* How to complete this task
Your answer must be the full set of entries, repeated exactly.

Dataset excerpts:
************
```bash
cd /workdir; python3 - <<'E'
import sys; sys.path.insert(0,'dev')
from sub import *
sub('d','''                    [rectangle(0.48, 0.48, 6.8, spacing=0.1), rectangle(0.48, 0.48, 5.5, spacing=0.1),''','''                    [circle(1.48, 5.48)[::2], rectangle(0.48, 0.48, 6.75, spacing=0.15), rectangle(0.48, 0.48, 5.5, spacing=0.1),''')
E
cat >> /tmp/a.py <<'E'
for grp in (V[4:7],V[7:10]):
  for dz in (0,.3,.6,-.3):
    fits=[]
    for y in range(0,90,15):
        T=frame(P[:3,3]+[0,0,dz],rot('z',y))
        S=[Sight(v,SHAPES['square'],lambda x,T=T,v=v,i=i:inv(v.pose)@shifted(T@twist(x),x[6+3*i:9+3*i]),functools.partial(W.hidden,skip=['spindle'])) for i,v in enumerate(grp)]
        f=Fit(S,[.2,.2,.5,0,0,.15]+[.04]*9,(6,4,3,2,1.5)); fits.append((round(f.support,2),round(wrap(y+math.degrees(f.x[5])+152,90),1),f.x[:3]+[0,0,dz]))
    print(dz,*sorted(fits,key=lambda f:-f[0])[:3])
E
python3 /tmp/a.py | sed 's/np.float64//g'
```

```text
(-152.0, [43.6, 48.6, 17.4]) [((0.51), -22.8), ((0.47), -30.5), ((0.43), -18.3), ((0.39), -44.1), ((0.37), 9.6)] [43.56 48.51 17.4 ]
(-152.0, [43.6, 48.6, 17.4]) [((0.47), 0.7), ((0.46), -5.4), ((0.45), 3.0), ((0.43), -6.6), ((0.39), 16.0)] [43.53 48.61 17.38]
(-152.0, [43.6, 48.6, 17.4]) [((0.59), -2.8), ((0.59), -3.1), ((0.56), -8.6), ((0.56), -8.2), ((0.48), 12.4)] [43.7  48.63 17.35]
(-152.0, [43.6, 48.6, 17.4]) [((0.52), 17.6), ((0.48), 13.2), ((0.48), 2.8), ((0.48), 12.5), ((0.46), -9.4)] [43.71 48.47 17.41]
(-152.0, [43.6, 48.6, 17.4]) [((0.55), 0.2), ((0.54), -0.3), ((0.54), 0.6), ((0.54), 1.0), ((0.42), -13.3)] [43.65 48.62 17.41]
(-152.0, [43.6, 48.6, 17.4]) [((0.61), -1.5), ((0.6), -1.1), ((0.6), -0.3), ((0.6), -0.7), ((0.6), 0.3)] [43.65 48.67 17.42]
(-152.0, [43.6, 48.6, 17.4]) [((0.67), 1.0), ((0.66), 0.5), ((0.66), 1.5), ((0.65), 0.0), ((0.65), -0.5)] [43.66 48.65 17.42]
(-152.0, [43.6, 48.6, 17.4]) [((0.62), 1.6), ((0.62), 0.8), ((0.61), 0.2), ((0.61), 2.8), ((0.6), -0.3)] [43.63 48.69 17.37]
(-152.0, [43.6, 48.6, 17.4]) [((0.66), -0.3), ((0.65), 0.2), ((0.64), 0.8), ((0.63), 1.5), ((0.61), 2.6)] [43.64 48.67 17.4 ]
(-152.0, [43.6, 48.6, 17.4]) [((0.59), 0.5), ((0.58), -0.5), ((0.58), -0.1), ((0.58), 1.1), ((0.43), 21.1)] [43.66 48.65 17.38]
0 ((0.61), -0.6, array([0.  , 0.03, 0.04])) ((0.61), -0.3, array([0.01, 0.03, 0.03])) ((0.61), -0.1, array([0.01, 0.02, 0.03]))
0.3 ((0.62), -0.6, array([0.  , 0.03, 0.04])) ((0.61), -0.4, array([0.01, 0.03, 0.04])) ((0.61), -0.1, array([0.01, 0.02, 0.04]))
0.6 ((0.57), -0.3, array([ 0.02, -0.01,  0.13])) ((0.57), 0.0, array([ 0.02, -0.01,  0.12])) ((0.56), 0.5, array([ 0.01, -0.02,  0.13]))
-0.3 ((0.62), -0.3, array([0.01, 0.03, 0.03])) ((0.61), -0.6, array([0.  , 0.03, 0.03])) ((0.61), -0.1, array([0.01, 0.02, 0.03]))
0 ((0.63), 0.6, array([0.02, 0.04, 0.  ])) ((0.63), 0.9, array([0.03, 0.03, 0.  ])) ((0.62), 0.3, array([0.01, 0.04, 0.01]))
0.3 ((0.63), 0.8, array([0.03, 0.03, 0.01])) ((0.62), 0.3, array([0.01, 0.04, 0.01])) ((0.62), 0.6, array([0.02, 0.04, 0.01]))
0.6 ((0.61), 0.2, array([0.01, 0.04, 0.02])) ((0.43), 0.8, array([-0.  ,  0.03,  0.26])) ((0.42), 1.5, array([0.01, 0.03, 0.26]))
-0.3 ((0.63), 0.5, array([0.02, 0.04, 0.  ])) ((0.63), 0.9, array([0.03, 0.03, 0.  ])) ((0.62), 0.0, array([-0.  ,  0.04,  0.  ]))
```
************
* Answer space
```bash
cd /workdir; python3 - <<'E'
import sys; sys.path.insert(0,'dev')
from sub import *
sub('d','''                    [rectangle(0.48, 0.48, 6.8, spacing=0.1), rectangle(0.48, 0.48, 5.5, spacing=0.1),''','''                    [circle(1.48, 5.48)[::2], rectangle(0.48, 0.48, 6.75, spacing=0.15), rectangle(0.48, 0.48, 5.5, spacing=0.1),''')
E
cat >> /tmp/a.py <<'E'
for grp in (V[4:7],V[7:10]):
  for dz in (0,.3,.6,-.3):
    fits=[]
    for y in range(0,90,15):
        T=frame(P[:3,3]+[0,0,dz],rot('z',y))
        S=[Sight(v,SHAPES['square'],lambda x,T=T,v=v,i=i:inv(v.pose)@shifted(T@twist(x),x[6+3*i:9+3*i]),functools.partial(W.hidden,skip=['spindle'])) for i,v in enumerate(grp)]
        f=Fit(S,[.2,.2,.5,0,0,.15]+[.04]*9,(6,4,3,2,1.5)); fits.append((round(f.support,2),round(wrap(y+math.degrees(f.x[5])+152,90),1),f.x[:3]+[0,0,dz]))
    print(dz,*sorted(fits,key=lambda f:-f[0])[:3])
E
python3 /tmp/a.py | sed 's/np.float64//g'
```

```text
(-152.0, [43.6, 48.6, 17.4]) [((0.51), -22.8), ((0.47), -30.5), ((0.43), -18.3), ((0.39), -44.1), ((0.37), 9.6)] [43.56 48.51 17.4 ]
(-152.0, [43.6, 48.6, 17.4]) [((0.47), 0.7), ((0.46), -5.4), ((0.45), 3.0), ((0.43), -6.6), ((0.39), 16.0)] [43.53 48.61 17.38]
(-152.0, [43.6, 48.6, 17.4]) [((0.59), -2.8), ((0.59), -3.1), ((0.56), -8.6), ((0.56), -8.2), ((0.48), 12.4)] [43.7  48.63 17.35]
(-152.0, [43.6, 48.6, 17.4]) [((0.52), 17.6), ((0.48), 13.2), ((0.48), 2.8), ((0.48), 12.5), ((0.46), -9.4)] [43.71 48.47 17.41]
(-152.0, [43.6, 48.6, 17.4]) [((0.55), 0.2), ((0.54), -0.3), ((0.54), 0.6), ((0.54), 1.0), ((0.42), -13.3)] [43.65 48.62 17.41]
(-152.0, [43.6, 48.6, 17.4]) [((0.61), -1.5), ((0.6), -1.1), ((0.6), -0.3), ((0.6), -0.7), ((0.6), 0.3)] [43.65 48.67 17.42]
(-152.0, [43.6, 48.6, 17.4]) [((0.67), 1.0), ((0.66), 0.5), ((0.66), 1.5), ((0.65), 0.0), ((0.65), -0.5)] [43.66 48.65 17.42]
(-152.0, [43.6, 48.6, 17.4]) [((0.62), 1.6), ((0.62), 0.8), ((0.61), 0.2), ((0.61), 2.8), ((0.6), -0.3)] [43.63 48.69 17.37]
(-152.0, [43.6, 48.6, 17.4]) [((0.66), -0.3), ((0.65), 0.2), ((0.64), 0.8), ((0.63), 1.5), ((0.61), 2.6)] [43.64 48.67 17.4 ]
(-152.0, [43.6, 48.6, 17.4]) [((0.59), 0.5), ((0.58), -0.5), ((0.58), -0.1), ((0.58), 1.1), ((0.43), 21.1)] [43.66 48.65 17.38]
0 ((0.61), -0.6, array([0.  , 0.03, 0.04])) ((0.61), -0.3, array([0.01, 0.03, 0.03])) ((0.61), -0.1, array([0.01, 0.02, 0.03]))
0.3 ((0.62), -0.6, array([0.  , 0.03, 0.04])) ((0.61), -0.4, array([0.01, 0.03, 0.04])) ((0.61), -0.1, array([0.01, 0.02, 0.04]))
0.6 ((0.57), -0.3, array([ 0.02, -0.01,  0.13])) ((0.57), 0.0, array([ 0.02, -0.01,  0.12])) ((0.56), 0.5, array([ 0.01, -0.02,  0.13]))
-0.3 ((0.62), -0.3, array([0.01, 0.03, 0.03])) ((0.61), -0.6, array([0.  , 0.03, 0.03])) ((0.61), -0.1, array([0.01, 0.02, 0.03]))
0 ((0.63), 0.6, array([0.02, 0.04, 0.  ])) ((0.63), 0.9, array([0.03, 0.03, 0.  ])) ((0.62), 0.3, array([0.01, 0.04, 0.01]))
0.3 ((0.63), 0.8, array([0.03, 0.03, 0.01])) ((0.62), 0.3, array([0.01, 0.04, 0.01])) ((0.62), 0.6, array([0.02, 0.04, 0.01]))
0.6 ((0.61), 0.2, array([0.01, 0.04, 0.02])) ((0.43), 0.8, array([-0.  ,  0.03,  0.26])) ((0.42), 1.5, array([0.01, 0.03, 0.26]))
-0.3 ((0.63), 0.5, array([0.02, 0.04, 0.  ])) ((0.63), 0.9, array([0.03, 0.03, 0.  ])) ((0.62), 0.0, array([-0.  ,  0.04,  0.  ]))
```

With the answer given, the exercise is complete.